It has performed in a variety of prestigious venues, including York Minster, St Paul's Cathedral, Wells Cathedral, Beverley Minster, Bristol Cathedral, Ely Cathedral, and the Czech Embassy, London. The choir has conducted successful concert tours to Prague (Easter 2005) and Germany (Summer 2007), and was one of only twelve from around the world to be invited to participate in the Universitas Cantat International Choral Festival in Poznań, Poland in June 2005.
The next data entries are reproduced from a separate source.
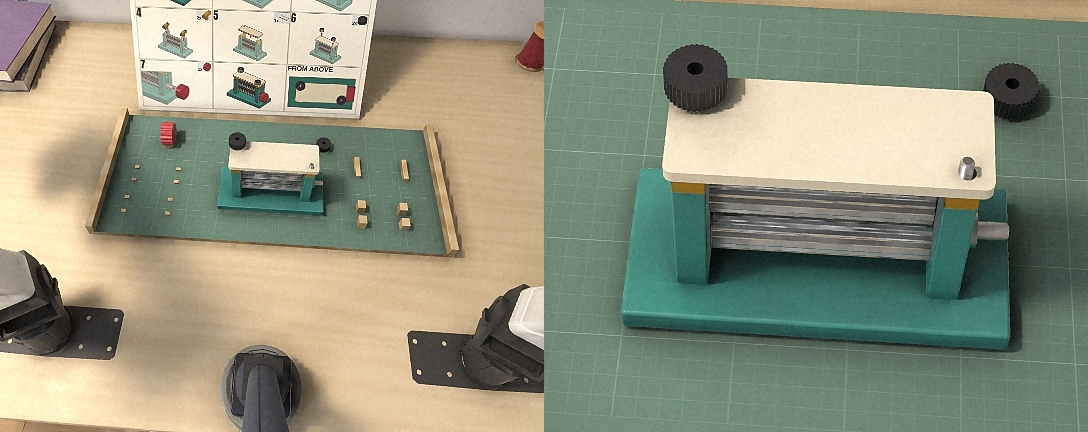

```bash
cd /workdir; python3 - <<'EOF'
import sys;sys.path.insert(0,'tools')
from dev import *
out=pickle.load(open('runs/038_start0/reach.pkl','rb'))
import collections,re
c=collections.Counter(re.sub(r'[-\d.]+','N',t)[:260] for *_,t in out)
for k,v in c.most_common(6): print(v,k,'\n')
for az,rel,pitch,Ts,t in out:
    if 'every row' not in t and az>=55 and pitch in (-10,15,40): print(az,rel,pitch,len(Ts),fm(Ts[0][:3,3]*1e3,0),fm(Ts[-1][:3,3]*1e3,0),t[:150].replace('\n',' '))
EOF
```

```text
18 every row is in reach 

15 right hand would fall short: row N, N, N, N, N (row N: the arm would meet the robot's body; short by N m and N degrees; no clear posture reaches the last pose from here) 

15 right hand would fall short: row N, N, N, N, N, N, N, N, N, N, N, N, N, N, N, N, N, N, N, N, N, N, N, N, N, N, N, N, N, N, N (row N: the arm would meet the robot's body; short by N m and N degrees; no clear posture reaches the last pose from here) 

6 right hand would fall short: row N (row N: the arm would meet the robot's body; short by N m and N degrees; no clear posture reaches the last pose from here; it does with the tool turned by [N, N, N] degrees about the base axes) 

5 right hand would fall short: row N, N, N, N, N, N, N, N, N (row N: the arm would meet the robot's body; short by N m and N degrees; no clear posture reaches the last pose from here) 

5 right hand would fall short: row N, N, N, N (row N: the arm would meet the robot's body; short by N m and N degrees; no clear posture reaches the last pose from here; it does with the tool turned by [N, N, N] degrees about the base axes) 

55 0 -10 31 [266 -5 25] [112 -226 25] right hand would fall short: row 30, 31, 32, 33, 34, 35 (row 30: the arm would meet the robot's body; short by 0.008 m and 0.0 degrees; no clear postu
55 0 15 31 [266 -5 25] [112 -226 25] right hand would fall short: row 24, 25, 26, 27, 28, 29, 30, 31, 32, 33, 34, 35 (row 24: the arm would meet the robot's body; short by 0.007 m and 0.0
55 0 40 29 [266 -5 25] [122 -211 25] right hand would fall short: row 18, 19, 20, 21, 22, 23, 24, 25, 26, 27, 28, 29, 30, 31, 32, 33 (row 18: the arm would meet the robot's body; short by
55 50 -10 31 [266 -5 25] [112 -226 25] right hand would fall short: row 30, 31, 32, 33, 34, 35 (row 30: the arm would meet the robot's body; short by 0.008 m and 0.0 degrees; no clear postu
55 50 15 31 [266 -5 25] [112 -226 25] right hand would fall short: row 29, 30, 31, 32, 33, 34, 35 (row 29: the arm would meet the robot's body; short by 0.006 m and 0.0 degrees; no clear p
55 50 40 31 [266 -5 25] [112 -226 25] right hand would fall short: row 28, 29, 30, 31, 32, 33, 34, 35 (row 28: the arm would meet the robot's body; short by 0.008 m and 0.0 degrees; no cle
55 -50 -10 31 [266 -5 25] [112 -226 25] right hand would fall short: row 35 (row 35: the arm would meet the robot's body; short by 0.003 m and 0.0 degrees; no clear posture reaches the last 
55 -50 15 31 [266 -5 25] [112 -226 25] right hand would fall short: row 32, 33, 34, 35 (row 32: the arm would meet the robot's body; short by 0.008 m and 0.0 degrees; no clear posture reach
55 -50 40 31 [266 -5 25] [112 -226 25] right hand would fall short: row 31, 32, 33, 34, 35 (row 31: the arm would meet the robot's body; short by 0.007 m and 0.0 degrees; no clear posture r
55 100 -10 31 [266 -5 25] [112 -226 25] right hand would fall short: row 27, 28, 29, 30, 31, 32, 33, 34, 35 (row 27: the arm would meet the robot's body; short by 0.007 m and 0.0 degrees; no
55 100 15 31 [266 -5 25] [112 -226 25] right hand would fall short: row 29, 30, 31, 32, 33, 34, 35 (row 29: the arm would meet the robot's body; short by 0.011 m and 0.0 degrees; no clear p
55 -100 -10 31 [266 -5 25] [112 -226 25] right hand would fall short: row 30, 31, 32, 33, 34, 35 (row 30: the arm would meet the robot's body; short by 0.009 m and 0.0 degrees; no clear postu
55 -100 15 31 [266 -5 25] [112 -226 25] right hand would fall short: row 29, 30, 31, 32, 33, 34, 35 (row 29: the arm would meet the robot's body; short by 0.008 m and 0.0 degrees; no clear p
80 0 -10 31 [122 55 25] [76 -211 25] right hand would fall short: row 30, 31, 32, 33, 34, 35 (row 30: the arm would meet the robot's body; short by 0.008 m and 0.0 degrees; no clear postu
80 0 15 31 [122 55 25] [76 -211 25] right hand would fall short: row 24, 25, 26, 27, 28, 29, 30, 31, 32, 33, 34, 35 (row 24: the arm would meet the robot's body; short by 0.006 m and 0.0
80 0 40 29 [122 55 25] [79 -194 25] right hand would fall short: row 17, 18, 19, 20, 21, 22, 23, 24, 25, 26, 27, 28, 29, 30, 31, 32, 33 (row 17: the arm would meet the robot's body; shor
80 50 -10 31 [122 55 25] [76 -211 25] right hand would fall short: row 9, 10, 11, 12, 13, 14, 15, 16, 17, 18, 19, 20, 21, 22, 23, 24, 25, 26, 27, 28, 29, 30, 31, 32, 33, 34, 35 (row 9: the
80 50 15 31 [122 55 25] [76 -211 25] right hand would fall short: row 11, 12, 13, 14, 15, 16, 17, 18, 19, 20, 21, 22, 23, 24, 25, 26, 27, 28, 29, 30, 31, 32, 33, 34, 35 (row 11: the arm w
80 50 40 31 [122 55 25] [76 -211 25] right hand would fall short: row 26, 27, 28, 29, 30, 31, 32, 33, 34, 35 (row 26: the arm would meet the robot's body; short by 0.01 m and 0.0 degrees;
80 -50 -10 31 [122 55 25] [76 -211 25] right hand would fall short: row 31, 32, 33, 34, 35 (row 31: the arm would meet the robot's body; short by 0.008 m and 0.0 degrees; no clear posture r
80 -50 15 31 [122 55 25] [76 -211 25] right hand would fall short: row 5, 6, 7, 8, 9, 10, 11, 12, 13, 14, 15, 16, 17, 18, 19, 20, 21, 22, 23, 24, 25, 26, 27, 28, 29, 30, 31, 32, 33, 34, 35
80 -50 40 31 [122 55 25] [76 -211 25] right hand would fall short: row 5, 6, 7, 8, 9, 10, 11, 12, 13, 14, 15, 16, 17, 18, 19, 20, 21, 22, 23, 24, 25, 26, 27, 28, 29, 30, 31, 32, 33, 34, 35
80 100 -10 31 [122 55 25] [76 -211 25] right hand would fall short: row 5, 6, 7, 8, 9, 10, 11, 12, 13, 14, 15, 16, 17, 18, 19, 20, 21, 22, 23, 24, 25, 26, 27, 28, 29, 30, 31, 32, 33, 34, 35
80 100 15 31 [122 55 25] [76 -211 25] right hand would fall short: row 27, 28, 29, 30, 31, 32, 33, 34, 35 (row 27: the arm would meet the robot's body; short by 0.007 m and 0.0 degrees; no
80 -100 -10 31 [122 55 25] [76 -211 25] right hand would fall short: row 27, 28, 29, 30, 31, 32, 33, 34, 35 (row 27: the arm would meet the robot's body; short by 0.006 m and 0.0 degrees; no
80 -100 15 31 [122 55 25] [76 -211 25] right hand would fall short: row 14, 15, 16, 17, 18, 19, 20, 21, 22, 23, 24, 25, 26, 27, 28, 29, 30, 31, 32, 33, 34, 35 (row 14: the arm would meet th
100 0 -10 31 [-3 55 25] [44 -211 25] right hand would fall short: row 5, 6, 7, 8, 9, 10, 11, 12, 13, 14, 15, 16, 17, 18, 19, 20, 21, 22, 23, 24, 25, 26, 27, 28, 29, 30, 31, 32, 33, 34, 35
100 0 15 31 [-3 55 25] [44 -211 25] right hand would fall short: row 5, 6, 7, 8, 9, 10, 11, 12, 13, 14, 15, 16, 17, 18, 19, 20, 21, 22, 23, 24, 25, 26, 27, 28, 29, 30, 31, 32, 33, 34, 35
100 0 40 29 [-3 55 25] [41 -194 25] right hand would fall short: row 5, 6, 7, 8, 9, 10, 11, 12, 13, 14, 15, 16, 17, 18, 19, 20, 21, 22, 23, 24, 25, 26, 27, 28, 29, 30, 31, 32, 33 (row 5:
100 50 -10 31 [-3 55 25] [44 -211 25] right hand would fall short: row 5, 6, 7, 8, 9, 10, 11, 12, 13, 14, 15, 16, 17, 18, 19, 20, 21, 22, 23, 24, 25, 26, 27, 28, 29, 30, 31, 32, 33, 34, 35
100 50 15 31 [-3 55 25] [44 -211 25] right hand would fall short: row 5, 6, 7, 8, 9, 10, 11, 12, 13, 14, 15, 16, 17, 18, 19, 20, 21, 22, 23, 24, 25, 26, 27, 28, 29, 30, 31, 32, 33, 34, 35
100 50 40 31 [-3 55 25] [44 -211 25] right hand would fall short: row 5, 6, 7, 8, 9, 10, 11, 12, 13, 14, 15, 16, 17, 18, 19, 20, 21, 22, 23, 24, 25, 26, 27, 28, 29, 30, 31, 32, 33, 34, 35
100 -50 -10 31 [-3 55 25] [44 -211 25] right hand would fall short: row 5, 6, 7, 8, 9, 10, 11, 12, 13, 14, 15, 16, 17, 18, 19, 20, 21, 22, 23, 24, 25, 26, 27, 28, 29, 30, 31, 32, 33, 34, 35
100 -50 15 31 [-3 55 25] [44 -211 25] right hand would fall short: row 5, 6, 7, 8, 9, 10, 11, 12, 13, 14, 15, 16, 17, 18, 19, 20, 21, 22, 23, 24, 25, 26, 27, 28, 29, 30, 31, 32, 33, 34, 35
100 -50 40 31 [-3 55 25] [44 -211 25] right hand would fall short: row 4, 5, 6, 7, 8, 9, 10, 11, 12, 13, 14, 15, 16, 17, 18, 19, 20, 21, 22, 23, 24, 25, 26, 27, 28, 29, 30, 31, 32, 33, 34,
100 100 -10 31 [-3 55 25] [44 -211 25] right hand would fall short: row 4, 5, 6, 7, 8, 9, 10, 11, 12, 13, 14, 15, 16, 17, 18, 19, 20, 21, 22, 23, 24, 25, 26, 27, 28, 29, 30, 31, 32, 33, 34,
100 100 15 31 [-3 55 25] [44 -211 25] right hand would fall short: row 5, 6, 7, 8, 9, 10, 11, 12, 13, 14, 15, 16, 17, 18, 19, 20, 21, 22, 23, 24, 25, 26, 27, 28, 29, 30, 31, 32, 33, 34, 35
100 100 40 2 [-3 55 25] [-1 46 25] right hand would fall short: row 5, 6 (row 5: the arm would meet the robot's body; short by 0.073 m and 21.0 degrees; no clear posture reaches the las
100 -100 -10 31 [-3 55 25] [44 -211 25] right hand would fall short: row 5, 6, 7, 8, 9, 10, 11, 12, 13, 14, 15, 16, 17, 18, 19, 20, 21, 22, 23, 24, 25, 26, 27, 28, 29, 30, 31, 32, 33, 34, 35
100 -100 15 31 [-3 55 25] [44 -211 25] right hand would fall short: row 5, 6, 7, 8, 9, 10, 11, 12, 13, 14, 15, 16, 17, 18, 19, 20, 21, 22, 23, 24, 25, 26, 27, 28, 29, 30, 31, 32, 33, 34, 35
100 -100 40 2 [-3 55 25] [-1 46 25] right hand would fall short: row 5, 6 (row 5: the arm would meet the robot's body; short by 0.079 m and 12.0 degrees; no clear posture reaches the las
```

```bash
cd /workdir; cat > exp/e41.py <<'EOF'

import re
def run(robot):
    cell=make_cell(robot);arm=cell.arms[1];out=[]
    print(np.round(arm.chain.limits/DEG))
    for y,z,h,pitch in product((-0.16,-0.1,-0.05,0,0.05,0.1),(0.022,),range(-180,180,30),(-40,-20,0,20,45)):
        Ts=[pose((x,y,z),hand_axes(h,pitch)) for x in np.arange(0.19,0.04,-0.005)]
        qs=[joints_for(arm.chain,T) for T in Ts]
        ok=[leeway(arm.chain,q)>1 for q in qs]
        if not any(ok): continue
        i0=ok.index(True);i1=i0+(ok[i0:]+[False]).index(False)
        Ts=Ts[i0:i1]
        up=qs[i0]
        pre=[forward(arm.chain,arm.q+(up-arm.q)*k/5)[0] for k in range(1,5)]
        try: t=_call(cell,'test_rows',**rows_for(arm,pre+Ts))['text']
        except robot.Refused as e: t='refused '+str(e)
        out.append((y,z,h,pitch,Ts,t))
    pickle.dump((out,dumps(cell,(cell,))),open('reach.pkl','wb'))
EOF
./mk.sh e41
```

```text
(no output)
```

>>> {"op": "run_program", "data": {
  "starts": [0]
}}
It has recorded two CDs: Songs of Praise: Music from the West Riding (Doyen : 2004), and Vox Dei (SoundRecording: 2006), featuring world premiere recordings of music by Samuel Wesley, Maurice Greene, George Holmes, and Leeds University composers James Brown and Philip Wilby.

Recent events have included a recording for BBC's Songs of Praise (broadcast 6 April 2008), participation in a recording with singer-songwriter Corinne Bailey Rae (release date to be confirmed), and preparation of a third CD recording.

==Choral Composition Competition==
The choir held an annual Choral Composition Competition sponsored by the Leeds Philosophical and Literary Society.

Previous winners:

Ian Sapiro, Khatzi kaddish (2006, winner)

Terry Mann, Gabriel fram Hevene-King (2007, joint winner)

Vicki Burrett, Above and beyond (2007, joint winner)

Wayland Rogers, Inscription for a Wayside Spring (2008, winner)

Lauren Redhead, microtonal setting of Psalm 145 vs 14 (2008, highly commended)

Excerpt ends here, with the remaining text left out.